From the perspective of products and technologies, the structure and application technology of industrial robots have not changed much since the 1970s. Most industrial robots are used to complete repetitive, simple, boring and even dangerous work. At present, industrial robots are mainly used in large-scale production with production capacity and output demand, such as automobile, electronics, food and beverage and other industries. Due to the obvious scale effect of the automobile industry, the automobile industry has always been the most widely used industry for industrial robots. Since last year, the electronics industry has become the largest user of industrial robots due to the increase of demand in the Chinese market. At the same time, robots are also used in traditional industries such as food and beverage, metal products and plastic products.

In terms of application, the logistics and retail industry will become a new application field of robots in the future due to the high demand for human resources and the rapid development of industrial scale. Sorting work required by both the warehouse and the logistics industry; Whether it is loading, replenishment or retail shelf management, it is suitable for robot application scenarios.
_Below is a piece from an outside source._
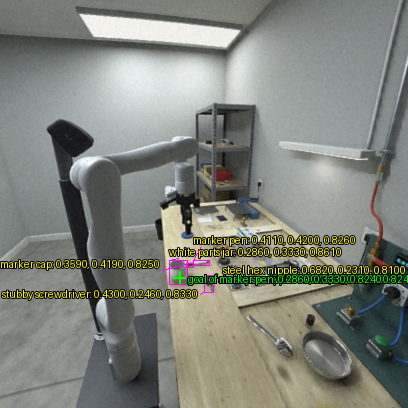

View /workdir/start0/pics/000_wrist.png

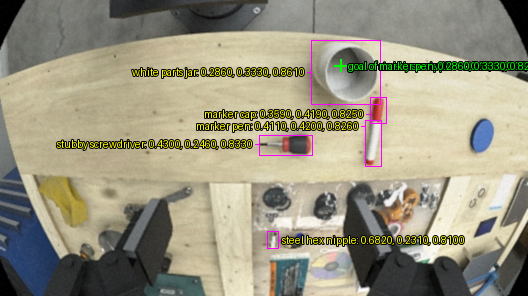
Therefore, the logistics and retail industry will be the next emerging industry, and also the beginning of the penetration of robots from industry to service industry.
Due to aging and rising labor costs, in Europe, the demand for robots has gradually penetrated from large factories to small and medium-sized factories and even small workshops. For small and medium-sized enterprises, the production is characterized by small batches and multiple varieties, and the production process is constantly switched. Using traditional industrial robots will consume too much switching time. Therefore, small and medium-sized enterprises need small and flexible products, and the ease of use of robots is the key.

If compared with the development of the computer industry, industrial robots are still at the stage of "supercomputers", and the era of "personal computers" for robots has not yet arrived. Looking back at the history of computer from invention to popularization, it is found that the price reduction, the volume reduction, the application is easy to operate and the user-friendly graphical interface are the three important factors that ultimately make the computer enter thousands of households from the laboratory. Similarly, cost, human-machine cooperation safety and ease of use are the limiting factors for robots to penetrate from industry to other fields. In the process of the penetration of robots from industry to consumption, human-computer interaction is one of the factors restricting the development of robots. Whether in industry or other scenarios, how can machines better interact with people? How to better assist people to complete the work in the work and production process? Artificial intelligence brings the possibility to solve these problems. In terms of the reliability of human-computer interaction, there is still a breakthrough to be made in technology. In terms of industrial robots, robots in factories now can execute instructions exactly without making mistakes, because engineering design, installation and commissioning need to operate on the production line through instructions. The ideal situation in the future is that robots can interact with people in a more natural way like apprentices, and can change from apprentices to mature workers under the guidance of people.